Graham Sutherland, OM (1903-1980)

Sutherland was an English artist, notable for his work in glass, fabrics, prints and portraiture. His work was much inspired by landscape and religion, and he designed the tapestry for the re-built Coventry Cathedral.

Prints of romantic landscapes dominated Sutherland’s work during the 1920’s. He developed his art by working in watercolours before moving on to using oils in the 1940’s. It is these oils, often of surreal, organic landscapes of the Welsh coast, that secured his reputation as a leading modern artist in Britian. He taught at a number of art colleges including Chelsea School of Art and Goldsmiths College, where he had been a student.

Between 1940-45, Sutherland was employed as official war artist. He recorded bomb damage in rural and urban Wales towards the end of 1940 and then bomb damage caused by the Blitz in the City and East End of London. Sutherland returned to Wales in 1941 to work on a series of paintings of blast furnaces.
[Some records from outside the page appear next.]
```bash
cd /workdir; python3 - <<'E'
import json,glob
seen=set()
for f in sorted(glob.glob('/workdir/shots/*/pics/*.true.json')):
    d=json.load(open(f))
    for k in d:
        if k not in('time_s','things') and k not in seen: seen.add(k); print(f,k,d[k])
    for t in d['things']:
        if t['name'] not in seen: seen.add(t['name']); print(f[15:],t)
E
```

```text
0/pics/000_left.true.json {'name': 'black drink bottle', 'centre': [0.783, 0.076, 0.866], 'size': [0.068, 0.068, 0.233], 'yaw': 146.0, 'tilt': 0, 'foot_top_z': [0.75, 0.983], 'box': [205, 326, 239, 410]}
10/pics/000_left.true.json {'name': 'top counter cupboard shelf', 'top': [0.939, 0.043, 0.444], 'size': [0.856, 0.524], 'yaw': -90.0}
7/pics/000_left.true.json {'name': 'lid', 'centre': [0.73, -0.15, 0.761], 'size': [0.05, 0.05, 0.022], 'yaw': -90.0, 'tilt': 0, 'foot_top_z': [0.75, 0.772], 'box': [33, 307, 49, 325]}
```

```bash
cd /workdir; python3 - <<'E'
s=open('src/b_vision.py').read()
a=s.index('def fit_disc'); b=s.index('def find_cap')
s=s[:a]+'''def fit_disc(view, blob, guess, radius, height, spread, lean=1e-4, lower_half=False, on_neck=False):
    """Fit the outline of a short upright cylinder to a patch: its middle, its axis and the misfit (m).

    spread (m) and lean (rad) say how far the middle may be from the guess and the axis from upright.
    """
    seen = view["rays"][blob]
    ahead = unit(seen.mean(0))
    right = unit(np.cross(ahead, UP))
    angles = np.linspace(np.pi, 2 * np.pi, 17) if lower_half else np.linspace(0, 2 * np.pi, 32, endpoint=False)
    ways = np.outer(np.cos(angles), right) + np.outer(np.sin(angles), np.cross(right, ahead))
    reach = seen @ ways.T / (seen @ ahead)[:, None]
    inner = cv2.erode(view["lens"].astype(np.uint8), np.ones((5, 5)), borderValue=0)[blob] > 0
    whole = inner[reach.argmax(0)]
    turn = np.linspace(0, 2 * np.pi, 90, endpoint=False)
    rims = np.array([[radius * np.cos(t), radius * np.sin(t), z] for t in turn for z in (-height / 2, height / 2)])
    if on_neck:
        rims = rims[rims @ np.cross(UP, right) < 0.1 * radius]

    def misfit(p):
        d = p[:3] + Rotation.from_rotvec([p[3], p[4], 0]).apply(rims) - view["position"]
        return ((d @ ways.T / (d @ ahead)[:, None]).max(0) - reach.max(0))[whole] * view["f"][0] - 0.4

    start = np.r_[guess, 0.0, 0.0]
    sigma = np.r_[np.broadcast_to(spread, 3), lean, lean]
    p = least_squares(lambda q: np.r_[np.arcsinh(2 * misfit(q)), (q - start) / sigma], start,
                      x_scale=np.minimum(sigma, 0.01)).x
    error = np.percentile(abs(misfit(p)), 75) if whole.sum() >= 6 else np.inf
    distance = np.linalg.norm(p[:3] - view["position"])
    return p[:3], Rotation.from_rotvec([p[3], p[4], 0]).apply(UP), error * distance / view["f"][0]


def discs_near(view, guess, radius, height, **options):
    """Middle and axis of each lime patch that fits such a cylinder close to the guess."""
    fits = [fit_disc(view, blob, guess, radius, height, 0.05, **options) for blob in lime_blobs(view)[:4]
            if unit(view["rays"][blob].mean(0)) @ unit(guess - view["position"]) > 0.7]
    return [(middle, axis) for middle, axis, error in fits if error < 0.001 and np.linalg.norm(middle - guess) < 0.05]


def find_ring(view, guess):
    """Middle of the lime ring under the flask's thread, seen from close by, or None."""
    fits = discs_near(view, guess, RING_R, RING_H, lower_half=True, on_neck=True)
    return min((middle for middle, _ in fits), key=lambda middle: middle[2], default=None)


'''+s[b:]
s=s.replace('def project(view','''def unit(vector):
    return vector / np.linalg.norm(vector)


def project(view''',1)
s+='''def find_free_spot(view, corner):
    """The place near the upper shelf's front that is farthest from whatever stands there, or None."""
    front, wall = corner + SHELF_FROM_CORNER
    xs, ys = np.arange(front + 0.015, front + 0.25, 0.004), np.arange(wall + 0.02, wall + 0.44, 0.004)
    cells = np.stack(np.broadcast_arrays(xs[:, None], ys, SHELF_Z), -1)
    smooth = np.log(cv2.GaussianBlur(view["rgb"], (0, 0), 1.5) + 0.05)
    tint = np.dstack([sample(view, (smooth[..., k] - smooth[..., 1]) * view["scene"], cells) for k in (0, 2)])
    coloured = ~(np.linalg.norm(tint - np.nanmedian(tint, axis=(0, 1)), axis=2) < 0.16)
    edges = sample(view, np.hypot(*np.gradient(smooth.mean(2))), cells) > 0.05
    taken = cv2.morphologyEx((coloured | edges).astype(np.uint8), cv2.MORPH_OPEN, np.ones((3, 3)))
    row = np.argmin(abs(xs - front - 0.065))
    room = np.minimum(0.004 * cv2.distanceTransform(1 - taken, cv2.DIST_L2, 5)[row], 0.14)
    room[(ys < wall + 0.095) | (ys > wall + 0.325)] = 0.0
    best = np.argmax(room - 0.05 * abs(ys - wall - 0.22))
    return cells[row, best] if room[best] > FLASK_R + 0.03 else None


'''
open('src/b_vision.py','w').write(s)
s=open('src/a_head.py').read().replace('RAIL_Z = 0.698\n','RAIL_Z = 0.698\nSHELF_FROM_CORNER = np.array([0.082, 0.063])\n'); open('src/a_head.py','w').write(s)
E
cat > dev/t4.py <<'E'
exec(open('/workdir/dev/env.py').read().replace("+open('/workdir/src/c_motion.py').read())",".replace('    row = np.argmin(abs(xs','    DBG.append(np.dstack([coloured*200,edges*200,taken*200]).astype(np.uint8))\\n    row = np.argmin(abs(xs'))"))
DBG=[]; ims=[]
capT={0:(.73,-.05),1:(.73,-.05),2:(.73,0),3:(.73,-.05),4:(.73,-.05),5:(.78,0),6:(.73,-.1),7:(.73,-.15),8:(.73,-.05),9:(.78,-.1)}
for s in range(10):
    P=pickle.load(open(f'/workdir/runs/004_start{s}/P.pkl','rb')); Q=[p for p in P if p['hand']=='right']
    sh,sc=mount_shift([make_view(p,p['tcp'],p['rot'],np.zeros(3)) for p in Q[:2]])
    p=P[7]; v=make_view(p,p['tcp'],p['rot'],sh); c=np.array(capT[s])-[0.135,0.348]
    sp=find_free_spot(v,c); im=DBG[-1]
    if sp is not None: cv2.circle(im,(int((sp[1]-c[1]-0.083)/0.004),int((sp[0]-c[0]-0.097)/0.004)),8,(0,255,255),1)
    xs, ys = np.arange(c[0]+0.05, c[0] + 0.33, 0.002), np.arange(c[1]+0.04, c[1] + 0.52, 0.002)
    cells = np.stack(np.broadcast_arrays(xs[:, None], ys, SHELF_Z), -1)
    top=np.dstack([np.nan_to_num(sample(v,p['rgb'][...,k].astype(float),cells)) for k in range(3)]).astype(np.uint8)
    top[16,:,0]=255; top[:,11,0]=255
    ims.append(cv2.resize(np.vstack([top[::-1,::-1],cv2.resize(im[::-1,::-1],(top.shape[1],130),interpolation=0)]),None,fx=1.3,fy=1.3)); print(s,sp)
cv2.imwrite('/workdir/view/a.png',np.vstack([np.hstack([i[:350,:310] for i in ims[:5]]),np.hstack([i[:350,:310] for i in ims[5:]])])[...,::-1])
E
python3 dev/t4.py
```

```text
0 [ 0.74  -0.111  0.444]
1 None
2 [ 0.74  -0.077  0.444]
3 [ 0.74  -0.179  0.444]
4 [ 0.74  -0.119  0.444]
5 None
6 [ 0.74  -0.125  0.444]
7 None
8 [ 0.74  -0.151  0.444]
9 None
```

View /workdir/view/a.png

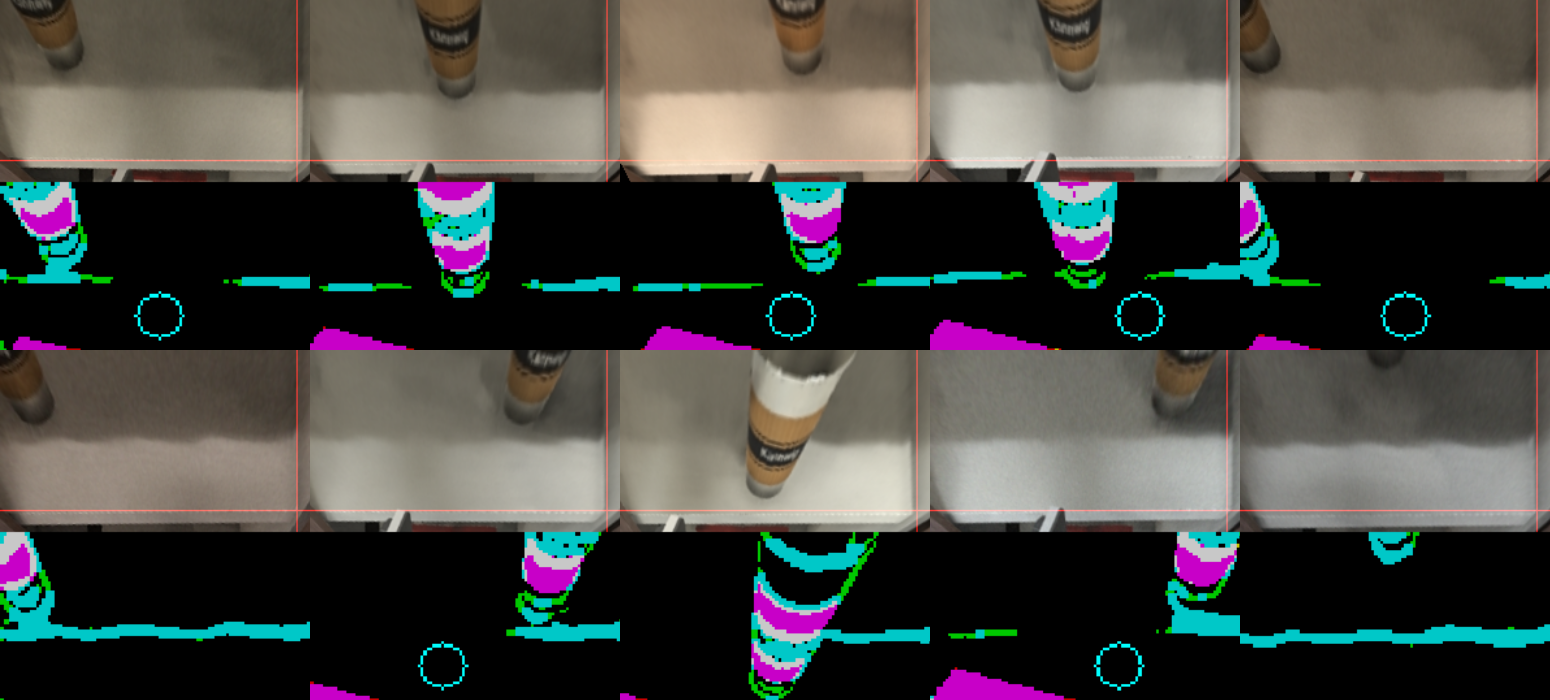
From June 1942 he painted further industrial scenes, first at tin mines in Cornwall, then at a limestone quarry in Derbyshire and then at open-cast and underground coal mines in South Wales. In 1944 Sutherland spent 4 months at the Royal Ordnance Factory at Woolwich Arsenal working on a series of five paintings for WAAC. In December 1944 he was sent to depict the damage inflicted by the RAF on railway yards at Trappes and at flying bomb sites at Saint-Leu-d’Esserent in France.

He was commissioned to design an enormous tapestry in the new Coventry Cathedral. He also  completed a number of controversial portraits. Sir Winston Churchill famously hated Sutherland’s depiction of him and publicly humiliated him when the painting was unveiled. In 1955 Sutherland and his wife bought a house in Nice and living abroad led to a slight decline in his status in Britain. However, following a trip to Pembrokshire in 1967, his creativity was renewed and that went some way to restoring his reputation as a leading British artist.

 

Graham Sutherland, OM (1903-1980), Tapping a steel furnace, Swansea, 1942

 

Ink, chalk and gouache
5½ x 4 in (13 x 11 cm)

Collections: Pier Paolo and Marzia Ruggerini, Milan; and thence by descent to the present day.

Exhibited: Palazzo Reale, Milan and the Accademia Ligustica, Genoa, Sutherland: Disegni di Guerra 1979 (128). The catalogue, with an introduction by Roberto Tassi, was re-printed in English with a foreword by Julian Andrews in 1980; The Imperial War Museum, London, Sutherland: The War Drawings 1982, (118); Genoa, Accademia Ligustica, Graham Sutherland: Storia Segreta 1991-92 (53); Antibes, Musée Picasso, Graham Sutherland: Une Rétrospective 1998, no. 35 (repr. in colour); The Penlee House Gallery and Museum, Penzance and the National Waterfront Museum, Swansea, Graham Sutherland: From Darkness into Light: Mining, Metal and Machines 2013-2014 (p. 52 in the exhibition catalogue).

At the end of September 1941, after the bombing of London had died down, Sutherland was sent to Wales to make studies at the large blast furnaces in Cardiff and Swansea. Sutherland had trained as an engineer and was naturally drawn to the subject: “I have always been fascinated by the primitiveness of heavy engineering shops with their vast floors. In a way they are cathedrals…… and yet the rite (a word I use carefully) being performed when men are making steel, is extraordinary; and how primitive it all really is in spite of our scientific age.” (Sutherland, Tate Gallery 1982 p.97).

This drawing was part of the group bought by Pier Paolo and Marzia Ruggerini at the time of the exhibition of Sutherland’s war-time drawings organised by the British Council in Milan in 1979. The Ruggerinis first met Sutherland in 1965. Pier Paolo was a celebrated Italian film maker and in 1967 his documentary on the artist led Sutherland to return to Wales to paint there for the first time in twenty years. The Ruggerinis became great friends and collectors of Sutherland. Their house, Il Castello in Pavia near Milan, had a famous collection of the artist’s work.